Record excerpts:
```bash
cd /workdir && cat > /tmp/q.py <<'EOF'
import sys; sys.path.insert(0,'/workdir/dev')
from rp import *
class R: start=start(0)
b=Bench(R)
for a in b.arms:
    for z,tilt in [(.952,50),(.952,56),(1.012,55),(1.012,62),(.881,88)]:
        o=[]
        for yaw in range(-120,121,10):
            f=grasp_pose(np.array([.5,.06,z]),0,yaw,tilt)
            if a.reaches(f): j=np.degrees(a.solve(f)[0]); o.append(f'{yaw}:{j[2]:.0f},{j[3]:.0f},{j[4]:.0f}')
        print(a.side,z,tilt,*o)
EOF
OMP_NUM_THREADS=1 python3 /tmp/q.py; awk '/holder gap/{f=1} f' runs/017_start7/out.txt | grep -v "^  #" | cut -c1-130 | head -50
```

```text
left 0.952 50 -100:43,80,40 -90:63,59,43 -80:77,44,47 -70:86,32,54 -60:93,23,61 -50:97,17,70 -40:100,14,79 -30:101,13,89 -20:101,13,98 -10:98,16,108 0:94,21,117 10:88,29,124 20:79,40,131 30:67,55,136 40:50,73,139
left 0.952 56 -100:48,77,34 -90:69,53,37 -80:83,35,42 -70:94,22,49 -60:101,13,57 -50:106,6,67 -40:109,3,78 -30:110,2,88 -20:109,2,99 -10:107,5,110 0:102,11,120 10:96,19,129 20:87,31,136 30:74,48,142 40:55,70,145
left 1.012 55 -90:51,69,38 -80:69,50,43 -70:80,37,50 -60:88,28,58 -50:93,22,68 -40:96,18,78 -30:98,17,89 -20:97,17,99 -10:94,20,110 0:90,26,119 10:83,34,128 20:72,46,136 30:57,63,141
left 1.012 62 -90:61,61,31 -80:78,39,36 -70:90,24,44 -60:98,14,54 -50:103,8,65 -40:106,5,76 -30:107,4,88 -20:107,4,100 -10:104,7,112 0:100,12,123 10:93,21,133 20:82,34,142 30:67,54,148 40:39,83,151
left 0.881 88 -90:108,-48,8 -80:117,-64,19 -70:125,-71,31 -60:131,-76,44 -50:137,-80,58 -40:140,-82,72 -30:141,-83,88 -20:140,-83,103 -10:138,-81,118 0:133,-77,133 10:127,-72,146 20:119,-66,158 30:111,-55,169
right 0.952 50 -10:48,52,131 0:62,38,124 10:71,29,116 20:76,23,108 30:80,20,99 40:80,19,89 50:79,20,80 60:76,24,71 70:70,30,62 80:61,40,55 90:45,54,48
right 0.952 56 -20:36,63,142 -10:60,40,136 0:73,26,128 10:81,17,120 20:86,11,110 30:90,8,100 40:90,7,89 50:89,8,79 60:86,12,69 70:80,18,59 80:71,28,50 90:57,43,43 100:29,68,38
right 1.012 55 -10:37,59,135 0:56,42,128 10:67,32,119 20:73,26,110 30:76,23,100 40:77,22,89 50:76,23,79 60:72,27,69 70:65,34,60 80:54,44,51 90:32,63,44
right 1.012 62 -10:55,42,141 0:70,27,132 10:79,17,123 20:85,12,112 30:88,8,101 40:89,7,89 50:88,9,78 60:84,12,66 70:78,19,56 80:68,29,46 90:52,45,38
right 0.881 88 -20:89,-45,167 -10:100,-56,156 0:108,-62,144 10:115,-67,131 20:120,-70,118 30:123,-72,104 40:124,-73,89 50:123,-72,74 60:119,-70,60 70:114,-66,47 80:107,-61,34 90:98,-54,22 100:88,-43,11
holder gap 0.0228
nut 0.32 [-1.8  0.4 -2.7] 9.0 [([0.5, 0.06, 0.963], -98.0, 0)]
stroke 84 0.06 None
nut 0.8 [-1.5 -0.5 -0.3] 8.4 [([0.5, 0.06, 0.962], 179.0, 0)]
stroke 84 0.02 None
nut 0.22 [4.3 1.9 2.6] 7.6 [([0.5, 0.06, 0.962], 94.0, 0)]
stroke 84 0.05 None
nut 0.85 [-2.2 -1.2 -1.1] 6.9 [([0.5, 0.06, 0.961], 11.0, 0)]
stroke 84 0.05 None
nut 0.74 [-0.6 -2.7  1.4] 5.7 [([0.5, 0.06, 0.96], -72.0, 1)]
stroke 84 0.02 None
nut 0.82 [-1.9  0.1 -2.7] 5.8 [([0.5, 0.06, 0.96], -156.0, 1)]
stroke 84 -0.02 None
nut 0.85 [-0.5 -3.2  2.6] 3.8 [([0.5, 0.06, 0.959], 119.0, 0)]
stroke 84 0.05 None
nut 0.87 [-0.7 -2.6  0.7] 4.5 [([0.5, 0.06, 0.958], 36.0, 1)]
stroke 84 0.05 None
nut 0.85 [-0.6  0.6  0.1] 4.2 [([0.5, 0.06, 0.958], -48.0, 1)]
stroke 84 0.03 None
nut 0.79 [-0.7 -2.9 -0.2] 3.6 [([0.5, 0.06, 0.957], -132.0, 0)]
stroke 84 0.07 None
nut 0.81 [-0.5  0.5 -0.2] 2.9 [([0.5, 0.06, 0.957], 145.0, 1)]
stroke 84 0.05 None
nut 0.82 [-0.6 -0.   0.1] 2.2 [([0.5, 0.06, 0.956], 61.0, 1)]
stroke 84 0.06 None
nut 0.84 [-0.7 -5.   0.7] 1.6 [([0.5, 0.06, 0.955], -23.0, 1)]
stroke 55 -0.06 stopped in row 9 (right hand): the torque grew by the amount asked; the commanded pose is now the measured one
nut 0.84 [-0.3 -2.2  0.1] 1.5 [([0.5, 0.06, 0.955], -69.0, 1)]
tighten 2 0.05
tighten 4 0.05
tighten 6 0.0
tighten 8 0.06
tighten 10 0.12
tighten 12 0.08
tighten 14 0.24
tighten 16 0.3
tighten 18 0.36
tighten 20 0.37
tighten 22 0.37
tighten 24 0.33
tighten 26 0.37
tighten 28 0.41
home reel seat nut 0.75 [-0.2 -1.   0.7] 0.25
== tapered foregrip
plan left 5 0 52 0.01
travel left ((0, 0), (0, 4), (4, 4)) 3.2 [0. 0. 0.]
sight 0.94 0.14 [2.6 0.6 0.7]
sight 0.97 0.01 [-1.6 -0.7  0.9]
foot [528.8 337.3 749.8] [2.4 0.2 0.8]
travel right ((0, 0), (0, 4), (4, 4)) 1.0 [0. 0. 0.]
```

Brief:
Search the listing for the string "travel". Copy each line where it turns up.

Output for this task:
travel left ((0, 0), (0, 4), (4, 4)) 3.2 [0. 0. 0.]
travel right ((0, 0), (0, 4), (4, 4)) 1.0 [0. 0. 0.]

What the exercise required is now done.